Previews: Teaser, Trailer


Captain Laserhawk: A Blood Dragon Remix contains examples of the following:

  • Adaptational Abomination: The Rabbids are reinterpreted as giant monstrosities rather than small mischievous lagomorphs.
  • Adaptation Amalgamation: While the main inspiration is clearly Far Cry 3: Blood Dragon, the series pulls in elements from a wide range of Ubisoft titles. Most notably, a lot of the plot revolves around the hybrids from Beyond Good and Evil and the main antagonists are the latest incarnation of the Templars from Assassin's Creed.
  • Adaptational Personality Change: Across the board with the Ubisoft cast, especially Rayman.
  • Adaptational Villainy:
    • Rayman of all people is a TV presenter working for the dystopian regime, peddling their propaganda. However, he has a Heel Realization in episode 5 and pulls a Heel–Face Turn in episode 6.
    • Sarah Fisher is a Morality Pet and The Heart in her home series of Splinter Cell. Here, she’s the manipulative, treacherous warden of Supermax and a member of the Board of Directors who is even willing to betray her own father as a child.
  • Adaptational Badass: Beyond Good & Evil's Pey'j is a small fat guy, but a decent fighter. This Pey'j is a musclebound hulk and a powerhouse.
  • Advertised Extra: Jade is featured prominently in the trailers and other advertising media but only appears at the end of episode one and a few scenes of episode two before being unceremoniously executed by Pagan Min.
  • Age Lift: Marcus Holloway from Watch_Dogs 2 goes from a young recruit of DedSec to its grey-bearded leader.
  • Ancient Conspiracy: In episode 6, Sarah reveals that Eden is the current incarnation of the Templar Order, the villainous secret organization from the Assassin's Creed franchise.
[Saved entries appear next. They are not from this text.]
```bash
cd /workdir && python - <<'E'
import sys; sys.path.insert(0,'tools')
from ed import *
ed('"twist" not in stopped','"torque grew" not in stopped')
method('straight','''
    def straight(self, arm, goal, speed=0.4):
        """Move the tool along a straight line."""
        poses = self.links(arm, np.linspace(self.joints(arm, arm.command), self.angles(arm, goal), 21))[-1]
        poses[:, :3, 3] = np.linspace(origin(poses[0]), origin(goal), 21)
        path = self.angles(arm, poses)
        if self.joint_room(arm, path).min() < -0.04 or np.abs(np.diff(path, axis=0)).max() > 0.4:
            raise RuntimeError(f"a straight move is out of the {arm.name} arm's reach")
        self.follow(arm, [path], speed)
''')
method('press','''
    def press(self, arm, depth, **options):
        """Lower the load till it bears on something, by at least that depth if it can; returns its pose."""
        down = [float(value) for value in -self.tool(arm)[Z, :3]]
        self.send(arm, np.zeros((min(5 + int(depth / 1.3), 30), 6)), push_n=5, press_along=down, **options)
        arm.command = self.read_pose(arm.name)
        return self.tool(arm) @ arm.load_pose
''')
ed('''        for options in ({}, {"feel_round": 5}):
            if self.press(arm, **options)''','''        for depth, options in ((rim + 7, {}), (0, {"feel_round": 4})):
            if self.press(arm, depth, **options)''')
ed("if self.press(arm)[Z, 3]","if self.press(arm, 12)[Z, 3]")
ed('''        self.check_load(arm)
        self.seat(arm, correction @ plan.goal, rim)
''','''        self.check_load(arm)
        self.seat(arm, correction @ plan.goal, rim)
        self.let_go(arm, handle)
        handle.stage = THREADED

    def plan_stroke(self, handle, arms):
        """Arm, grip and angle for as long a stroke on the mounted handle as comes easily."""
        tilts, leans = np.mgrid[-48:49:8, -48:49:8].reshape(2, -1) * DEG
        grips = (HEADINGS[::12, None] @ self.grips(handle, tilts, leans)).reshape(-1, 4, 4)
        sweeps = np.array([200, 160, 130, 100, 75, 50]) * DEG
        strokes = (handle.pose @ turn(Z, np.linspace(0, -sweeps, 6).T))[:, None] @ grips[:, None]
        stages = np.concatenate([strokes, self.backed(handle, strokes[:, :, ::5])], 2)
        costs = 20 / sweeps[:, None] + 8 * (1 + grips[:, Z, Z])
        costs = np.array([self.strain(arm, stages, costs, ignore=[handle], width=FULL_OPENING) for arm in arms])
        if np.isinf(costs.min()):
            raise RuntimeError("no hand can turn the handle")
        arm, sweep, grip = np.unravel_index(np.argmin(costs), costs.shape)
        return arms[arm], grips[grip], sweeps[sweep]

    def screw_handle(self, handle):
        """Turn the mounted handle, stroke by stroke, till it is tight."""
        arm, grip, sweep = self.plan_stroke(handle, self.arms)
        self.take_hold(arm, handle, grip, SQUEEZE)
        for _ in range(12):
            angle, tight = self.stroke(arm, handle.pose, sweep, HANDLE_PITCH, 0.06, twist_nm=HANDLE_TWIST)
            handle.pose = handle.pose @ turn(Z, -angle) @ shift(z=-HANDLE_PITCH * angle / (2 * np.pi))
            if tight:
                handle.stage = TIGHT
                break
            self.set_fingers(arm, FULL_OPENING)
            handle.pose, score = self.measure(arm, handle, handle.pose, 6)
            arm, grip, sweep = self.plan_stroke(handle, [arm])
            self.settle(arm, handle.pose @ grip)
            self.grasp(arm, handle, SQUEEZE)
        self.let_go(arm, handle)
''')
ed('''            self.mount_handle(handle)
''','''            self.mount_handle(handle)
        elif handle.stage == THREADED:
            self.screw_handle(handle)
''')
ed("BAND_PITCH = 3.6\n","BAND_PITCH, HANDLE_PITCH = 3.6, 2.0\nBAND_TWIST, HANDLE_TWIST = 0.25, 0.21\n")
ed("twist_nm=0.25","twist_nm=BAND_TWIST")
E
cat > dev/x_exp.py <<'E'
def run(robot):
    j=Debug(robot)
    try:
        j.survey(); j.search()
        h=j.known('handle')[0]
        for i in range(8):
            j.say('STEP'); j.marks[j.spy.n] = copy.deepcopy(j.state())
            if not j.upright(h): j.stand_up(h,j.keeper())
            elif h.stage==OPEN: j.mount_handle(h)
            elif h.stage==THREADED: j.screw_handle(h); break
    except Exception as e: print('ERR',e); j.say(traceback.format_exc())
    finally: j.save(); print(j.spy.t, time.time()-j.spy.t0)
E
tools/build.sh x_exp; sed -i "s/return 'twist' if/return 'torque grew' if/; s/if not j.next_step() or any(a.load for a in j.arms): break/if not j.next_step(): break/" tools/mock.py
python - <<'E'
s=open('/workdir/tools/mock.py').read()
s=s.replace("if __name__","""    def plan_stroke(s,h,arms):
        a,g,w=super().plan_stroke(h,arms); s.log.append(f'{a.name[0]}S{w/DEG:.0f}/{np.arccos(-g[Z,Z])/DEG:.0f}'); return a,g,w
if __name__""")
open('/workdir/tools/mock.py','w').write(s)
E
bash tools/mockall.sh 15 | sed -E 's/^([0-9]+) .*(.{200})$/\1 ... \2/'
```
  • Animesque: The series is made in France and uses several visual tropes typical of anime series, including some that aren't really much in use anymore, such as face faults and characters getting chibi-fied; these are still fitting, though, since the series' setting is an alternate 1992.
  • Animal Assassin:
    • A literal example. One of the main characters is Bullfrog, an anthropomorphic cartoon frog wearing the garb of the Assassins’ Brotherhood.
    • Episode 2 introduces an army of anthropomorphic tigers led (fittingly) by Pagan Min.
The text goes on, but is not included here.